Secondo il Vangelo, i Magi non fanno che una sosta davanti al Bambino, per poi ritornare al loro ordinario. Così faremo anche noi, cercando di vivere il nostro quotidiano per 'un'altra strada', senza perderci d'animo, come canta una bella poesia di Wisława Szymborska.
6 Gennaio 2020

C’è, in ogni episodio di Vangelo che ha il carattere della straordinarietà, un invito finale all’ordinario, perché è lì, nel quotidiano fluire dei giorni, che dobbiamo mettere a dimora il seme della nostra fede, è lì che dobbiamo misurare quanto la nostra vita sia stata incisa dal Vangelo. Non c’è via di fuga: il cristianesimo non è religione di grandi eventi, ma fede di pane quotidiano, di lavoro quotidiano, di genti quotidiane.

Ce lo ricordano anche i misteriosi Magi, che dopo un lungo viaggio, dopo aver incontrato anche la fatica, la tentazione e perfino il male, fedeli a un’intuizione, giungono finalmente là dove la luce di una stella si ferma. E vedono un Bambino con una madre: icona quanto mai ordinaria. Eppure lì, nell’ordinario, si manifesta lo straordinario, a cui essi però non si affezionano. Mi colpisce che i Magi, nel racconto evangelico, non fanno che una sosta, per poi ripartire: dopo aver lungamente viaggiato, non decidono di fare lunga compagnia al Bambino. Pare abbiano compreso il messaggio di quell’icona: a un Dio che sceglie l’ordinario, si risponde abitando il proprio ordinario, ma da uomini nuovi: «per un’altra strada fecero ritorno al loro paese».
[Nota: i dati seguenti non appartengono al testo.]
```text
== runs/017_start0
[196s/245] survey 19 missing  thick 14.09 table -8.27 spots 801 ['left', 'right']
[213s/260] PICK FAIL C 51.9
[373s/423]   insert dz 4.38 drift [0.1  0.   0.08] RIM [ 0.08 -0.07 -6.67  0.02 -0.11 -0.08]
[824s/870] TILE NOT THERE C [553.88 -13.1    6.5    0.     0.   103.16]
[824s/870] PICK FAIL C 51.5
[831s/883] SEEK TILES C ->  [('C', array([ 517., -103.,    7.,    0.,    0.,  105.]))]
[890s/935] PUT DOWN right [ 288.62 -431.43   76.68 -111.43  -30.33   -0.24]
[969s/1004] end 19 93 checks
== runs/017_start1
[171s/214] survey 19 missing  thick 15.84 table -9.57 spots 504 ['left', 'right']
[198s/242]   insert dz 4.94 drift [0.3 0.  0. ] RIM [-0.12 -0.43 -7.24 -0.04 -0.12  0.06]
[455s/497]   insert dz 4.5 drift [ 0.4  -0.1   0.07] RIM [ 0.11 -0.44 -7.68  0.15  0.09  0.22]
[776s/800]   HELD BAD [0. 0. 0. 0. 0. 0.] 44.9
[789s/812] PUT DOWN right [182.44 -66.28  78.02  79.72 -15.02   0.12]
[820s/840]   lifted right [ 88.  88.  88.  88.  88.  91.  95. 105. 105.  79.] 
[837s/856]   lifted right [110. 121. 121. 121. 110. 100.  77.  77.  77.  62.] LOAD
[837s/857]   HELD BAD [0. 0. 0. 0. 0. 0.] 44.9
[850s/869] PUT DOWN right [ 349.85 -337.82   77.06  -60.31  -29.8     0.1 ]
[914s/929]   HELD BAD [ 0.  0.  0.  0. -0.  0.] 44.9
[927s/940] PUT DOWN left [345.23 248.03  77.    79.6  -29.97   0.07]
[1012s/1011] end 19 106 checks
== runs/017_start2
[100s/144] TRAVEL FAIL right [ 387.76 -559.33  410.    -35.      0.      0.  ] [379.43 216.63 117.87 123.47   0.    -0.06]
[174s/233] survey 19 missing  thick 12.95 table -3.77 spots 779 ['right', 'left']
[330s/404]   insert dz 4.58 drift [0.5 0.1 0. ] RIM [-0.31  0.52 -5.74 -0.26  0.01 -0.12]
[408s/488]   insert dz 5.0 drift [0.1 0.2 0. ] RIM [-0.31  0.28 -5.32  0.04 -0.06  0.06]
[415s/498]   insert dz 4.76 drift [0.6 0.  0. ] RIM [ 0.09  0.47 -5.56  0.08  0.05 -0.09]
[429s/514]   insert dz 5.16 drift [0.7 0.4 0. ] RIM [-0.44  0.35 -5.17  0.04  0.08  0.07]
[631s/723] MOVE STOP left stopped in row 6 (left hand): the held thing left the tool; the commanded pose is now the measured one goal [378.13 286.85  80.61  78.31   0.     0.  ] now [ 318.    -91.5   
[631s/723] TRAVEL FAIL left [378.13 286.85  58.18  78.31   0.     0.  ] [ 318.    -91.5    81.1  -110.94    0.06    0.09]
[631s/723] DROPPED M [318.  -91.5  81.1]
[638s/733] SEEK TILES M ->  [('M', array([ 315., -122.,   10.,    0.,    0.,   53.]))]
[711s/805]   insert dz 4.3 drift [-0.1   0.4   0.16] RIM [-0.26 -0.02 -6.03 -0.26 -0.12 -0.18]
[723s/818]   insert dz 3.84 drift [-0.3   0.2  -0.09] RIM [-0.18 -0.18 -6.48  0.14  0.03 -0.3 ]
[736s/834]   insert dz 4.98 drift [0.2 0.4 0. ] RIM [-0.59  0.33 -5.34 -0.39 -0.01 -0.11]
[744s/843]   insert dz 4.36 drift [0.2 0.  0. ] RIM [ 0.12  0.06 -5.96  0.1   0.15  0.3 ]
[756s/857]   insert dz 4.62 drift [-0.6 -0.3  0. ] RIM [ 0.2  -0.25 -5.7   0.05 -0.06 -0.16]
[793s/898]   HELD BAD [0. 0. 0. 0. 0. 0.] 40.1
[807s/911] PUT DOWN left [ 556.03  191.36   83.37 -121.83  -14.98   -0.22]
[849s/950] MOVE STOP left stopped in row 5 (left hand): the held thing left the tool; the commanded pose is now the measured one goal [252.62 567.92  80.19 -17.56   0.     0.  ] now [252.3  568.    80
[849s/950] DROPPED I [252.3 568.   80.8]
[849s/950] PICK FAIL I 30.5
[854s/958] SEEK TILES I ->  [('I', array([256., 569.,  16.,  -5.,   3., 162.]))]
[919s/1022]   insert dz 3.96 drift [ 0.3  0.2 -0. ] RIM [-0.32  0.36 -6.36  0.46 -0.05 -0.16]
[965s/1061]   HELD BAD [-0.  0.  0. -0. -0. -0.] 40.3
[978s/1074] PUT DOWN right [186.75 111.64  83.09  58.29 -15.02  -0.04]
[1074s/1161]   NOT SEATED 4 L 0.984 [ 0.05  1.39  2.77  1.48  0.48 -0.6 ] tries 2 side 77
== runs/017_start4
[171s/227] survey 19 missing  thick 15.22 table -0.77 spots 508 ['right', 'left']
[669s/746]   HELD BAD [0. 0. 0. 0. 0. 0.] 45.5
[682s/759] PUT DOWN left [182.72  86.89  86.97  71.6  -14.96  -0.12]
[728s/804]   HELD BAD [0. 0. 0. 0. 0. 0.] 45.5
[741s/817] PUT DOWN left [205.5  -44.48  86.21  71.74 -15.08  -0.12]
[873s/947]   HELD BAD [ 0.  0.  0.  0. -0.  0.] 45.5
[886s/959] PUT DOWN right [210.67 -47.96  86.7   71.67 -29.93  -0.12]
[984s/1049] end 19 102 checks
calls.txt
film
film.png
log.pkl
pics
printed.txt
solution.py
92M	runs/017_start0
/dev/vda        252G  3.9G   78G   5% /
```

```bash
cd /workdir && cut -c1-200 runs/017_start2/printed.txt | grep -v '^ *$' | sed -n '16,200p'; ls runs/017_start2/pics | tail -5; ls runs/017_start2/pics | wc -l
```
Da domani, è possibile che capiterà così anche a noi: dopo i giorni delle grandi feste, dopo qualche momento di riposo, di condivisione, di tempo sospeso, dopo qualche istante di riflessione e preghiera, saremo chiamati a tornare nel nostro ordinario: riprende il fluire dei giorni, che il calendario assegna a un nuovo anno, ma dove, molto probabilmente, nulla sarà cambiato nelle nostre vite: impegni, relazioni, passioni, problemi, fede, doni identici a prima.
Magari cominceremo, forti della sosta natalizia e stimolati dal passaggio di anno, con buoni propositi e con desideri rinnovati; magari i misteri del Natale ci avranno permesso di fare un passo nella nostra fede; magari avremo messo a bilancio delusioni passate e messo in preventivo speranze e mete.
Poi, già lo temiamo, il quotidiano scorrere del tempo e delle vite lascerà poco spazio alle nostre mille promesse di conversione. Eppure la nostra forza, mi pare, sta proprio nel non perderci d’animo, nel tentare ogni volta di gettare un seme, di custodire un proposito, di avviare un impegno, di cercare una conversione, sapendo che essa soprattutto richiede un affidarsi sereno allo Spirito: faremo ritorno a casa, ma proveremo sempre a farlo percorrendo un’altra strada. Torneremo al quotidiano, ma non avremo rinunciato a portare con noi qualche eco di quello che abbiamo visto e qualche promessa, umile e semplice, di non dimenticare che il quotidiano può essere vissuto come un dono e non come un peso.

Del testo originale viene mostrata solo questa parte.